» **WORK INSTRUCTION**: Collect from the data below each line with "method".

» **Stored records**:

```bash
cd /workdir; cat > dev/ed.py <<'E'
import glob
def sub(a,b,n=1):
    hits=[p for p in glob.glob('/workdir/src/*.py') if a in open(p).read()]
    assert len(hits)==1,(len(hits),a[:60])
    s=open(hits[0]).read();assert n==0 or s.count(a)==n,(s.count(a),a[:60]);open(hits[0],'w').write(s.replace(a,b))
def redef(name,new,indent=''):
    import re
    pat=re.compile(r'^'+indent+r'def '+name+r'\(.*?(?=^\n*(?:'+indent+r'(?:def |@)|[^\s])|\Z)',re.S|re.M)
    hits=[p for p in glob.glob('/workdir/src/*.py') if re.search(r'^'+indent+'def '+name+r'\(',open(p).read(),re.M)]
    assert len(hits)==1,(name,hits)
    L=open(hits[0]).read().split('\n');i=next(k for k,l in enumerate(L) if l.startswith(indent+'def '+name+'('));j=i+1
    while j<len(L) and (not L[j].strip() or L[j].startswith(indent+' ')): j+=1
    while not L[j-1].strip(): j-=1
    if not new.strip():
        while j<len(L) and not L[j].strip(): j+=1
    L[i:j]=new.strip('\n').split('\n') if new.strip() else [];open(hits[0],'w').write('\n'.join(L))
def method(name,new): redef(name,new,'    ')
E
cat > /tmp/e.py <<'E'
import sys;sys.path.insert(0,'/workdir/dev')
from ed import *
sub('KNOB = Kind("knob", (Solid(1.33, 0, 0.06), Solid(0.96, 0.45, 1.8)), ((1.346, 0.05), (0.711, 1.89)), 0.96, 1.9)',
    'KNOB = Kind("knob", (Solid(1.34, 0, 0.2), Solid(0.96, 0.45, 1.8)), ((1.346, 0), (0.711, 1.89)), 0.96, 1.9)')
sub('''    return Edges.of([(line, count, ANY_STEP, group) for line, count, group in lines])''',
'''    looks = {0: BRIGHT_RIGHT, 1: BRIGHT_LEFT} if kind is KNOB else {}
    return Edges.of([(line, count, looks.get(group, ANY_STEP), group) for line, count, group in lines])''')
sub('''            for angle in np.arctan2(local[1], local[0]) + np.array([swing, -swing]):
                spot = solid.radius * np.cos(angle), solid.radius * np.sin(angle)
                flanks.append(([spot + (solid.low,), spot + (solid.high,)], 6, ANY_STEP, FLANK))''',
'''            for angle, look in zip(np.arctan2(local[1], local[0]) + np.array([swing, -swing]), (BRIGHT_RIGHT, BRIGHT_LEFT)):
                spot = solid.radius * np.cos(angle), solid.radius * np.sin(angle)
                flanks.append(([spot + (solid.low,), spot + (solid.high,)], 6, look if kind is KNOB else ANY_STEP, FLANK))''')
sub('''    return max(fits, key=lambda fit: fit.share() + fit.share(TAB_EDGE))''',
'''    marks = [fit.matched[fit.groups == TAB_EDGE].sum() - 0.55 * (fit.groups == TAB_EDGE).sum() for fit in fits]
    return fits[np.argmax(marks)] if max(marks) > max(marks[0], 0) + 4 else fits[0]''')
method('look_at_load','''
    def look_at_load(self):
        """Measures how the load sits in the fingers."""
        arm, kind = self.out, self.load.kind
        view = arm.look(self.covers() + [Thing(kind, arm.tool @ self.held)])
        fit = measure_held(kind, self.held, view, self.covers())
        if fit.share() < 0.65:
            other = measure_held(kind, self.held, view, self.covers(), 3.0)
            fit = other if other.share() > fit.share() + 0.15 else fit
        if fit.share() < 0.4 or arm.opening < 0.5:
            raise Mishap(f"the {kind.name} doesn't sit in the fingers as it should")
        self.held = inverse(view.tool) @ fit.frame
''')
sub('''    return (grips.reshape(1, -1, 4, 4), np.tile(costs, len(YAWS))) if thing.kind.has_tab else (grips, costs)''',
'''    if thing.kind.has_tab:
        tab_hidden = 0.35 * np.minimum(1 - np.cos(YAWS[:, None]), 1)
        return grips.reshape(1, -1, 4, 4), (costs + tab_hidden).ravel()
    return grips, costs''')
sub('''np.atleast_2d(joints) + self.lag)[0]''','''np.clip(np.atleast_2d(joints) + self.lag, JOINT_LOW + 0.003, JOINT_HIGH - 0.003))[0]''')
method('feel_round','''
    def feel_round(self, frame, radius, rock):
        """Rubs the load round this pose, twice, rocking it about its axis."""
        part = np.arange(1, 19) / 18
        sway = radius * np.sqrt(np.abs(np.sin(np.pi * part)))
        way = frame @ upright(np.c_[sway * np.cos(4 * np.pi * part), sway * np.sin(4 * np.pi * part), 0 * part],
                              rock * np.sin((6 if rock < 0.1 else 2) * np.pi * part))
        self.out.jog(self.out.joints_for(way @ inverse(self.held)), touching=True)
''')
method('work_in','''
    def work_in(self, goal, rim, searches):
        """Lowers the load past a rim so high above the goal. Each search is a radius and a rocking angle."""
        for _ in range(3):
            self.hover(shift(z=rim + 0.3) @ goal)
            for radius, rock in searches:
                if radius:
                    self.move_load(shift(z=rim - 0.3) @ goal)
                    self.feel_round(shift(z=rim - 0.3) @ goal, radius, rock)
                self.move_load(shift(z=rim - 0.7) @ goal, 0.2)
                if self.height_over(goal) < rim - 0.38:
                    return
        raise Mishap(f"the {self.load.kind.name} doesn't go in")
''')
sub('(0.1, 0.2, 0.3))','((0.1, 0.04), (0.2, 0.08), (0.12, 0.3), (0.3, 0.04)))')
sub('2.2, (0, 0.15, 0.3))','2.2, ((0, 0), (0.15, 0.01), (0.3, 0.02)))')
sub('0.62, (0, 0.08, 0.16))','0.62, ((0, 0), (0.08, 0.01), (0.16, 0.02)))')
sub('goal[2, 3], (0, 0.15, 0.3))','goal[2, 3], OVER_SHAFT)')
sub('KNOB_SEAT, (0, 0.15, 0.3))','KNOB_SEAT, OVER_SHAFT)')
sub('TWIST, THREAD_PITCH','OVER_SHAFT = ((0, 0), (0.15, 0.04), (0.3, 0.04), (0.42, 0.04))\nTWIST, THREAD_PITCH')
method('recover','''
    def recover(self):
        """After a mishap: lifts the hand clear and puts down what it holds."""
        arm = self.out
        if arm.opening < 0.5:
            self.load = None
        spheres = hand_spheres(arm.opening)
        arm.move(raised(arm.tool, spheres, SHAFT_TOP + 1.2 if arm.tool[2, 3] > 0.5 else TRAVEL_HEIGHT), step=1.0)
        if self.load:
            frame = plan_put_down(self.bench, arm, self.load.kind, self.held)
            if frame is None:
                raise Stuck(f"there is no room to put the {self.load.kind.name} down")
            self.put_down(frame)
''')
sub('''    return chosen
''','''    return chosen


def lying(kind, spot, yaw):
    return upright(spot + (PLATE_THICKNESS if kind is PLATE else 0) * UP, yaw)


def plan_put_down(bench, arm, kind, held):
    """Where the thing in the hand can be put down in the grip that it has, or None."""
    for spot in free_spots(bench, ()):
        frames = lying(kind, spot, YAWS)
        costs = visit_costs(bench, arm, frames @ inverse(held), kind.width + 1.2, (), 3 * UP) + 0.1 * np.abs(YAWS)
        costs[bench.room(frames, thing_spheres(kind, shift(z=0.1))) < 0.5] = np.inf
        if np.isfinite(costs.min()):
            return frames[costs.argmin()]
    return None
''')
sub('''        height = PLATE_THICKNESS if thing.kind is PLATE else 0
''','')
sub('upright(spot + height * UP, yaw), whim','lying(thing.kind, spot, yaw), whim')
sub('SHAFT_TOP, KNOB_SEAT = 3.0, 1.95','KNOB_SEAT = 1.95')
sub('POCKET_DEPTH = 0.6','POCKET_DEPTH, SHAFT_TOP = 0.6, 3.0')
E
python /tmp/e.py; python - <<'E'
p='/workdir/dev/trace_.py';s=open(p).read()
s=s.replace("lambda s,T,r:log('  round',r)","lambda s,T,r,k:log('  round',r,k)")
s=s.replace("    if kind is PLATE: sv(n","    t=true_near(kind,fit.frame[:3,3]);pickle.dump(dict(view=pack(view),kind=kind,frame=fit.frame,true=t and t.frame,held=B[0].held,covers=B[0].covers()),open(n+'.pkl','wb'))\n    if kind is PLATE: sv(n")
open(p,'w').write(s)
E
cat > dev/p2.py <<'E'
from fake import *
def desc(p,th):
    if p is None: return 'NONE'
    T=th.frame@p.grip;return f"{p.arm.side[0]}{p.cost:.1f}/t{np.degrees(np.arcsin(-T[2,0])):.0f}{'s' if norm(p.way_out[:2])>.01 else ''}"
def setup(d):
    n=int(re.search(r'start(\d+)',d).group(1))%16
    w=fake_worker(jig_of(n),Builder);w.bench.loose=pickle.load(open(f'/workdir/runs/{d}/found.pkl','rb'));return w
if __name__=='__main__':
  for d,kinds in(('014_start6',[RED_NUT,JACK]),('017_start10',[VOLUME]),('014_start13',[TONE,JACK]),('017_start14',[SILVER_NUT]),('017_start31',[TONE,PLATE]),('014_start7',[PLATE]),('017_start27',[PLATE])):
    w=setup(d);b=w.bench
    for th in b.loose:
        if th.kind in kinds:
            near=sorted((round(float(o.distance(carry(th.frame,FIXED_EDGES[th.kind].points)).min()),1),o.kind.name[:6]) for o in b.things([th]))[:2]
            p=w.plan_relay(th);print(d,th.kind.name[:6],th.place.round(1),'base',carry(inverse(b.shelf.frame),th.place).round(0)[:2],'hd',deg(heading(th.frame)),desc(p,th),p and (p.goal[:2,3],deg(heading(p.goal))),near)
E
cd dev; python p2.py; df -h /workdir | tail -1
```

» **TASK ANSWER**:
def method(name,new): redef(name,new,'    ')
method('look_at_load','''
method('feel_round','''
method('work_in','''
method('recover','''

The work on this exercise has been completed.